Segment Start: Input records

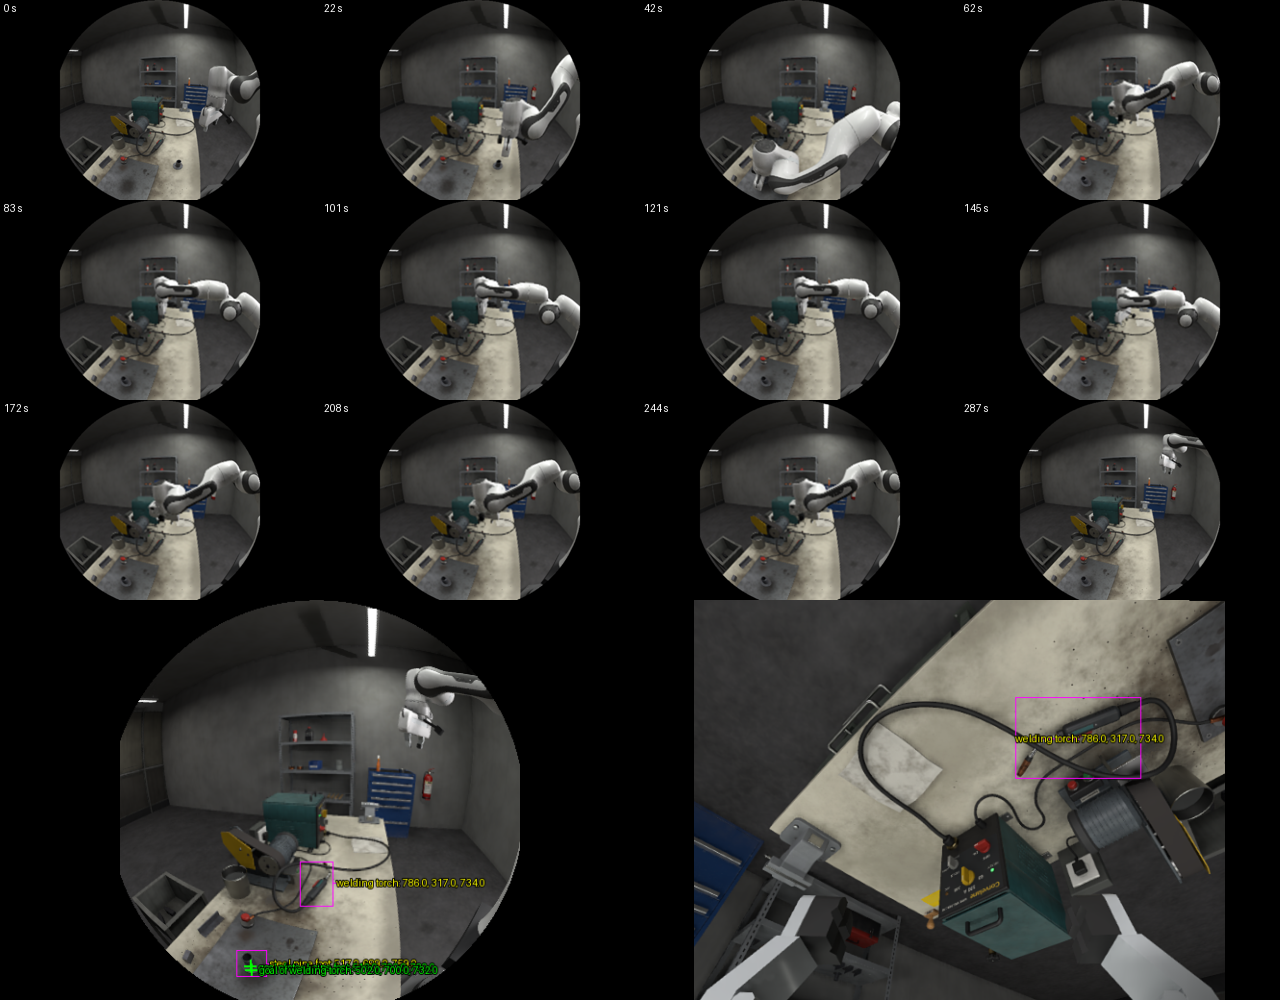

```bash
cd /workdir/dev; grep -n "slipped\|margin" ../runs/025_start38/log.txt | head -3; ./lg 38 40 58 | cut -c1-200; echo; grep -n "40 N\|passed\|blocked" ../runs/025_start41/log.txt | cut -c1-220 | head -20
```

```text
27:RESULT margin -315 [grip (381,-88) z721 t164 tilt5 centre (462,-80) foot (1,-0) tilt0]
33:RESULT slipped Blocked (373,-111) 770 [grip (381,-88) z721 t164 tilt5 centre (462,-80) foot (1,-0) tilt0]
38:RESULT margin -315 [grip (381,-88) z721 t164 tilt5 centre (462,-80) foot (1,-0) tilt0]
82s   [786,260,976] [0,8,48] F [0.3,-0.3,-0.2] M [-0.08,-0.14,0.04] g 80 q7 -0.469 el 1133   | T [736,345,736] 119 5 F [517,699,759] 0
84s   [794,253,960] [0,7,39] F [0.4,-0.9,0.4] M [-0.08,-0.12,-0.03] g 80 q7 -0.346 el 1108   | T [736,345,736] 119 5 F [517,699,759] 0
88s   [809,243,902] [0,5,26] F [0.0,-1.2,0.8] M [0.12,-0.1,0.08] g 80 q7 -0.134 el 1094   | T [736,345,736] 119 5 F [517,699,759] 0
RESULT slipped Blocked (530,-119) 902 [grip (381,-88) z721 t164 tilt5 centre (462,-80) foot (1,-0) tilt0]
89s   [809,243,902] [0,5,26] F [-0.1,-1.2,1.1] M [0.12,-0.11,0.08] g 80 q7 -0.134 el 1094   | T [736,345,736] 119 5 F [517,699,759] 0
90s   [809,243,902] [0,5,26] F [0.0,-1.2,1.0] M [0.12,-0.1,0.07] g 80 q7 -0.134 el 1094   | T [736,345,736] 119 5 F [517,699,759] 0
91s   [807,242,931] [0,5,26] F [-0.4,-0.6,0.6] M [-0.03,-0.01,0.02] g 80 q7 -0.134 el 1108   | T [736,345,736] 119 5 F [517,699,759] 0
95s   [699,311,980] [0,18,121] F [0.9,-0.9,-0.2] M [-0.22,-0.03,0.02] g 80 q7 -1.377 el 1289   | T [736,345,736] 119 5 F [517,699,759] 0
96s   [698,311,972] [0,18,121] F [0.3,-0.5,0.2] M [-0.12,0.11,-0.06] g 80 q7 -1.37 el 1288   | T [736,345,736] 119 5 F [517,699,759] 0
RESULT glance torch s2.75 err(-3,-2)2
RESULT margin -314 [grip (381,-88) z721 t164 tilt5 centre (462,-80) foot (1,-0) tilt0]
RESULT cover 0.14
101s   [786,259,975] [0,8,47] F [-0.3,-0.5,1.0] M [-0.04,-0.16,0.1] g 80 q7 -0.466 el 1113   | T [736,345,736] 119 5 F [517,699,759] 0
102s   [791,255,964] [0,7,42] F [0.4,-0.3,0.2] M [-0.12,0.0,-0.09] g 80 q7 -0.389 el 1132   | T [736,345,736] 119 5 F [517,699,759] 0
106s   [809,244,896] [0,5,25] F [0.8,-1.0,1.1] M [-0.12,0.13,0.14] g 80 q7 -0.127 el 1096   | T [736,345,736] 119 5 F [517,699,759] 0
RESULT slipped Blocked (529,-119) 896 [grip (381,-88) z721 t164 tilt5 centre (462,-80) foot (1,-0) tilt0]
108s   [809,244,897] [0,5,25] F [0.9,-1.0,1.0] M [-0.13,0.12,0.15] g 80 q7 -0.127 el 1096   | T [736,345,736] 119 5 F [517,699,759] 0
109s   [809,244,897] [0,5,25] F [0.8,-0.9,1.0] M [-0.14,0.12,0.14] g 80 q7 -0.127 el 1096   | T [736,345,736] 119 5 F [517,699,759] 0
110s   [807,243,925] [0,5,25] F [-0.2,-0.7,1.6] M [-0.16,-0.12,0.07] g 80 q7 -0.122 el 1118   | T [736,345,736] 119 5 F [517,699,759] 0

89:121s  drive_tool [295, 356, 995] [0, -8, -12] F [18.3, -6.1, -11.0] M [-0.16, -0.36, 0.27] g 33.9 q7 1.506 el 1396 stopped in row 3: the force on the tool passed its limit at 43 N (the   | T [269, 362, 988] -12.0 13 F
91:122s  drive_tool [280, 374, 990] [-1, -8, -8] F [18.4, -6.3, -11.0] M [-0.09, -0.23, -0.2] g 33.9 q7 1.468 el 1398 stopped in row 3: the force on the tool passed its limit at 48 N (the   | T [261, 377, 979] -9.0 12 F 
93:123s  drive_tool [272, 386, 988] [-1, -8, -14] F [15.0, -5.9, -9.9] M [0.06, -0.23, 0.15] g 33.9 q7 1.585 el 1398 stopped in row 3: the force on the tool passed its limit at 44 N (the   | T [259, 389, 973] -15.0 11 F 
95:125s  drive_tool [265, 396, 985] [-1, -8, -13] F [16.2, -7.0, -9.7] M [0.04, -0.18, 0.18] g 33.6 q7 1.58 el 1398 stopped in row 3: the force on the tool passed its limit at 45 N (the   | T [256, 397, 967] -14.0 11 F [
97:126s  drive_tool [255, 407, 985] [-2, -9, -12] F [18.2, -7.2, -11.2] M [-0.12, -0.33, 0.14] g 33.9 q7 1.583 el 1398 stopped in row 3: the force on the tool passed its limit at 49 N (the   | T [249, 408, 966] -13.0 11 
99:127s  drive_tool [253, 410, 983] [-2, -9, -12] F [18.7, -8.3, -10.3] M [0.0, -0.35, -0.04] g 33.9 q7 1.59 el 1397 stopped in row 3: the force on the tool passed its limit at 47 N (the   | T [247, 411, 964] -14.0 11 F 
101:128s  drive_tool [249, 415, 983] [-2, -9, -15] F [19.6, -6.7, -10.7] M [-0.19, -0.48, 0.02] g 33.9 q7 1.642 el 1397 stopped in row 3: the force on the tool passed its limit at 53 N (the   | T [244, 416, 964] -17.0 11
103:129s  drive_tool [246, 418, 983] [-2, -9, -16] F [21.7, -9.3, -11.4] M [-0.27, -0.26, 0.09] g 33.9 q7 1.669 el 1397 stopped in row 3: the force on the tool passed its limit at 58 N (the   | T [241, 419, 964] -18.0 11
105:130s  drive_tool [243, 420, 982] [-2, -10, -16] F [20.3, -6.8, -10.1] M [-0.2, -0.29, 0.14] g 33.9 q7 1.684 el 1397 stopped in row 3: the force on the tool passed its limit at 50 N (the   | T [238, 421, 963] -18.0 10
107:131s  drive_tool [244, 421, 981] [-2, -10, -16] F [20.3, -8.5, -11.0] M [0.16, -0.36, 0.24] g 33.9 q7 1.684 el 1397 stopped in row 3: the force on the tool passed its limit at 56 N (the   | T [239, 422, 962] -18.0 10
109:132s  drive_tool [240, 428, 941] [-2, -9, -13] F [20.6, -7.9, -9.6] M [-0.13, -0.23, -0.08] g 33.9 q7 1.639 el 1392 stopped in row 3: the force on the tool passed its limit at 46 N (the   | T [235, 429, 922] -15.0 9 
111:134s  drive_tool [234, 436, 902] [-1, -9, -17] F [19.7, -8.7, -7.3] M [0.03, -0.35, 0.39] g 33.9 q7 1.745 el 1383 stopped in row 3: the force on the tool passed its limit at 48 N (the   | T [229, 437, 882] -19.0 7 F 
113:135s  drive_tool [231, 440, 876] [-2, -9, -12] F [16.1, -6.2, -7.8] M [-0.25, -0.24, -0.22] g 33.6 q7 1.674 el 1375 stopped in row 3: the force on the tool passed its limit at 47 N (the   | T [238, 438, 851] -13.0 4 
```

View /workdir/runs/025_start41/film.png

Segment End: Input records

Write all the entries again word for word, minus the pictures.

```bash
cd /workdir/dev; grep -n "slipped\|margin" ../runs/025_start38/log.txt | head -3; ./lg 38 40 58 | cut -c1-200; echo; grep -n "40 N\|passed\|blocked" ../runs/025_start41/log.txt | cut -c1-220 | head -20
```

```text
27:RESULT margin -315 [grip (381,-88) z721 t164 tilt5 centre (462,-80) foot (1,-0) tilt0]
33:RESULT slipped Blocked (373,-111) 770 [grip (381,-88) z721 t164 tilt5 centre (462,-80) foot (1,-0) tilt0]
38:RESULT margin -315 [grip (381,-88) z721 t164 tilt5 centre (462,-80) foot (1,-0) tilt0]
82s   [786,260,976] [0,8,48] F [0.3,-0.3,-0.2] M [-0.08,-0.14,0.04] g 80 q7 -0.469 el 1133   | T [736,345,736] 119 5 F [517,699,759] 0
84s   [794,253,960] [0,7,39] F [0.4,-0.9,0.4] M [-0.08,-0.12,-0.03] g 80 q7 -0.346 el 1108   | T [736,345,736] 119 5 F [517,699,759] 0
88s   [809,243,902] [0,5,26] F [0.0,-1.2,0.8] M [0.12,-0.1,0.08] g 80 q7 -0.134 el 1094   | T [736,345,736] 119 5 F [517,699,759] 0
RESULT slipped Blocked (530,-119) 902 [grip (381,-88) z721 t164 tilt5 centre (462,-80) foot (1,-0) tilt0]
89s   [809,243,902] [0,5,26] F [-0.1,-1.2,1.1] M [0.12,-0.11,0.08] g 80 q7 -0.134 el 1094   | T [736,345,736] 119 5 F [517,699,759] 0
90s   [809,243,902] [0,5,26] F [0.0,-1.2,1.0] M [0.12,-0.1,0.07] g 80 q7 -0.134 el 1094   | T [736,345,736] 119 5 F [517,699,759] 0
91s   [807,242,931] [0,5,26] F [-0.4,-0.6,0.6] M [-0.03,-0.01,0.02] g 80 q7 -0.134 el 1108   | T [736,345,736] 119 5 F [517,699,759] 0
95s   [699,311,980] [0,18,121] F [0.9,-0.9,-0.2] M [-0.22,-0.03,0.02] g 80 q7 -1.377 el 1289   | T [736,345,736] 119 5 F [517,699,759] 0
96s   [698,311,972] [0,18,121] F [0.3,-0.5,0.2] M [-0.12,0.11,-0.06] g 80 q7 -1.37 el 1288   | T [736,345,736] 119 5 F [517,699,759] 0
RESULT glance torch s2.75 err(-3,-2)2
RESULT margin -314 [grip (381,-88) z721 t164 tilt5 centre (462,-80) foot (1,-0) tilt0]
RESULT cover 0.14
101s   [786,259,975] [0,8,47] F [-0.3,-0.5,1.0] M [-0.04,-0.16,0.1] g 80 q7 -0.466 el 1113   | T [736,345,736] 119 5 F [517,699,759] 0
102s   [791,255,964] [0,7,42] F [0.4,-0.3,0.2] M [-0.12,0.0,-0.09] g 80 q7 -0.389 el 1132   | T [736,345,736] 119 5 F [517,699,759] 0
106s   [809,244,896] [0,5,25] F [0.8,-1.0,1.1] M [-0.12,0.13,0.14] g 80 q7 -0.127 el 1096   | T [736,345,736] 119 5 F [517,699,759] 0
RESULT slipped Blocked (529,-119) 896 [grip (381,-88) z721 t164 tilt5 centre (462,-80) foot (1,-0) tilt0]
108s   [809,244,897] [0,5,25] F [0.9,-1.0,1.0] M [-0.13,0.12,0.15] g 80 q7 -0.127 el 1096   | T [736,345,736] 119 5 F [517,699,759] 0
109s   [809,244,897] [0,5,25] F [0.8,-0.9,1.0] M [-0.14,0.12,0.14] g 80 q7 -0.127 el 1096   | T [736,345,736] 119 5 F [517,699,759] 0
110s   [807,243,925] [0,5,25] F [-0.2,-0.7,1.6] M [-0.16,-0.12,0.07] g 80 q7 -0.122 el 1118   | T [736,345,736] 119 5 F [517,699,759] 0

89:121s  drive_tool [295, 356, 995] [0, -8, -12] F [18.3, -6.1, -11.0] M [-0.16, -0.36, 0.27] g 33.9 q7 1.506 el 1396 stopped in row 3: the force on the tool passed its limit at 43 N (the   | T [269, 362, 988] -12.0 13 F
91:122s  drive_tool [280, 374, 990] [-1, -8, -8] F [18.4, -6.3, -11.0] M [-0.09, -0.23, -0.2] g 33.9 q7 1.468 el 1398 stopped in row 3: the force on the tool passed its limit at 48 N (the   | T [261, 377, 979] -9.0 12 F 
93:123s  drive_tool [272, 386, 988] [-1, -8, -14] F [15.0, -5.9, -9.9] M [0.06, -0.23, 0.15] g 33.9 q7 1.585 el 1398 stopped in row 3: the force on the tool passed its limit at 44 N (the   | T [259, 389, 973] -15.0 11 F 
95:125s  drive_tool [265, 396, 985] [-1, -8, -13] F [16.2, -7.0, -9.7] M [0.04, -0.18, 0.18] g 33.6 q7 1.58 el 1398 stopped in row 3: the force on the tool passed its limit at 45 N (the   | T [256, 397, 967] -14.0 11 F [
97:126s  drive_tool [255, 407, 985] [-2, -9, -12] F [18.2, -7.2, -11.2] M [-0.12, -0.33, 0.14] g 33.9 q7 1.583 el 1398 stopped in row 3: the force on the tool passed its limit at 49 N (the   | T [249, 408, 966] -13.0 11 
99:127s  drive_tool [253, 410, 983] [-2, -9, -12] F [18.7, -8.3, -10.3] M [0.0, -0.35, -0.04] g 33.9 q7 1.59 el 1397 stopped in row 3: the force on the tool passed its limit at 47 N (the   | T [247, 411, 964] -14.0 11 F 
101:128s  drive_tool [249, 415, 983] [-2, -9, -15] F [19.6, -6.7, -10.7] M [-0.19, -0.48, 0.02] g 33.9 q7 1.642 el 1397 stopped in row 3: the force on the tool passed its limit at 53 N (the   | T [244, 416, 964] -17.0 11
103:129s  drive_tool [246, 418, 983] [-2, -9, -16] F [21.7, -9.3, -11.4] M [-0.27, -0.26, 0.09] g 33.9 q7 1.669 el 1397 stopped in row 3: the force on the tool passed its limit at 58 N (the   | T [241, 419, 964] -18.0 11
105:130s  drive_tool [243, 420, 982] [-2, -10, -16] F [20.3, -6.8, -10.1] M [-0.2, -0.29, 0.14] g 33.9 q7 1.684 el 1397 stopped in row 3: the force on the tool passed its limit at 50 N (the   | T [238, 421, 963] -18.0 10
107:131s  drive_tool [244, 421, 981] [-2, -10, -16] F [20.3, -8.5, -11.0] M [0.16, -0.36, 0.24] g 33.9 q7 1.684 el 1397 stopped in row 3: the force on the tool passed its limit at 56 N (the   | T [239, 422, 962] -18.0 10
109:132s  drive_tool [240, 428, 941] [-2, -9, -13] F [20.6, -7.9, -9.6] M [-0.13, -0.23, -0.08] g 33.9 q7 1.639 el 1392 stopped in row 3: the force on the tool passed its limit at 46 N (the   | T [235, 429, 922] -15.0 9 
111:134s  drive_tool [234, 436, 902] [-1, -9, -17] F [19.7, -8.7, -7.3] M [0.03, -0.35, 0.39] g 33.9 q7 1.745 el 1383 stopped in row 3: the force on the tool passed its limit at 48 N (the   | T [229, 437, 882] -19.0 7 F 
113:135s  drive_tool [231, 440, 876] [-2, -9, -12] F [16.1, -6.2, -7.8] M [-0.25, -0.24, -0.22] g 33.6 q7 1.674 el 1375 stopped in row 3: the force on the tool passed its limit at 47 N (the   | T [238, 438, 851] -13.0 4 
```

View /workdir/runs/025_start41/film.png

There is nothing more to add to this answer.